If I remember correctly, you can dehyrate the aldol product in either basic or acidic media, though in basic media the leaving group is a hydroxide ion rather than water. I don't understand your problem though because NH4Cl is an acid you you said acids dehydrate.

 

[Caffine]

My question though is regarding the dehydration aspect of this reaction. In TPR, they explain dehydration occurs in the presence of strong acid (not base) and heat. This results in hydrolysis. This doesn't make sense to me since this is essentially an elimination reaction and elimination reactions require a weak / strong base...

Wait I realized the acid could convert the OH into a good leaving group (H2O), forming a carbocation. Then the conjugate base can deprotonate the alpha hydrogen forming a pi bond in place. An E1 elimination.

I can't seem to make sense of why NH4Cl was also used.

 

[Caffine]

If I remember correctly, you can dehyrate the aldol product in either basic or acidic media, though in basic media the leaving group is a hydroxide ion rather than water.
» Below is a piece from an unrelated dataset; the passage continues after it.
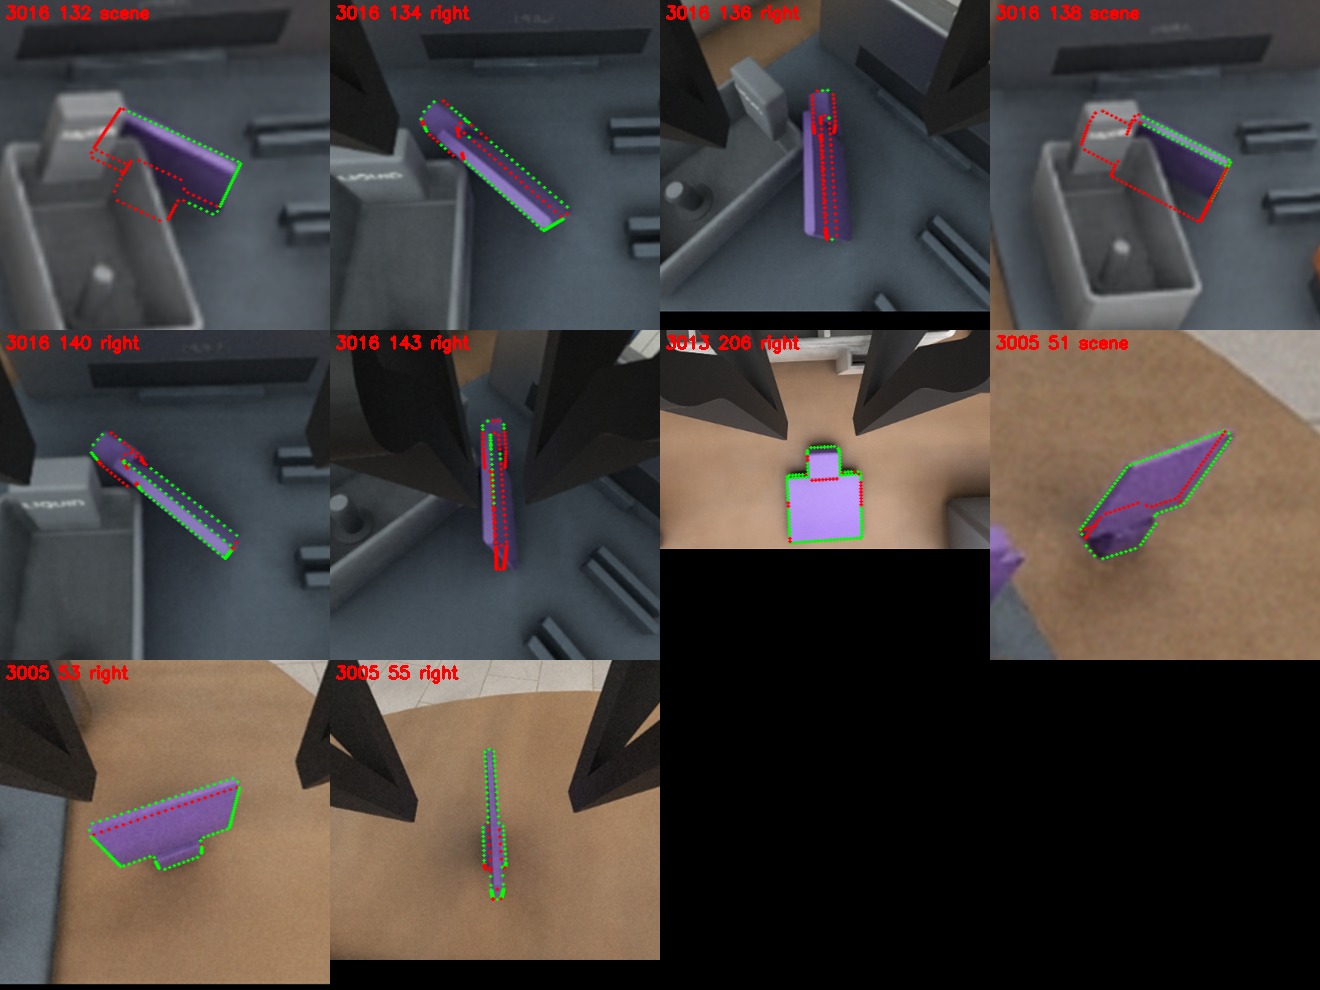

I don't understand your problem though because NH4Cl is an acid you you said acids dehydrate.

Oh right. It's an ammonium salt which can act as a weak acid. Blondie moment!

 

[justhanging]

Wait I realized the acid could convert the OH into a good leaving group (H2O), forming a carbocation. Then the conjugate base can deprotonate the alpha hydrogen forming a pi bond in place. An E1 elimination.

I can't seem to make sense of why NH4Cl was also used.

I don't think the mechanism involves the formation of a carbocation. The enol kicks out the protanated water by moving the double bond. Check your mechanism again.

 

[Etorphine]

The second part works without a strong base is because the molecule REALLY wants to get a second conjugated double bond. This molecule will be very thermodynamically stable, and allows weaker bases (like water) to work.

If there was no conjugation aspect, water (the only base in a solution devoid of other bases) would not be able to perform that elimination so easily; it is only because the final product is so preferred that water pulls off the alpha hydrogen.

 

[MalibuPreMD]

I am pretty confident that the last step is an E1 elimination, where in the presense of strong base -OH will be a leaving group and a temporary carbocation is formed.

 

[justhanging]

I am pretty confident that the last step is an E1 elimination, where in the presense of strong base -OH will be a leaving group and a temporary carbocation is formed.

I don't think so. I remember getting a quesition about the mechanism of a base catalyzed condensation of an aldol in my orgoIII class last semester. Their was no E1.

 

[RogueUnicorn]

it's been a while, but as i understand it you can do the condensation via base or acid catalysis, and neither forms a carbocation.

 

[sibitrum]

It actually goes via an "e1cb" mechanism, where (e.g.) you deprotonate, forming the enolate. Then the enolate attacks the leaving group.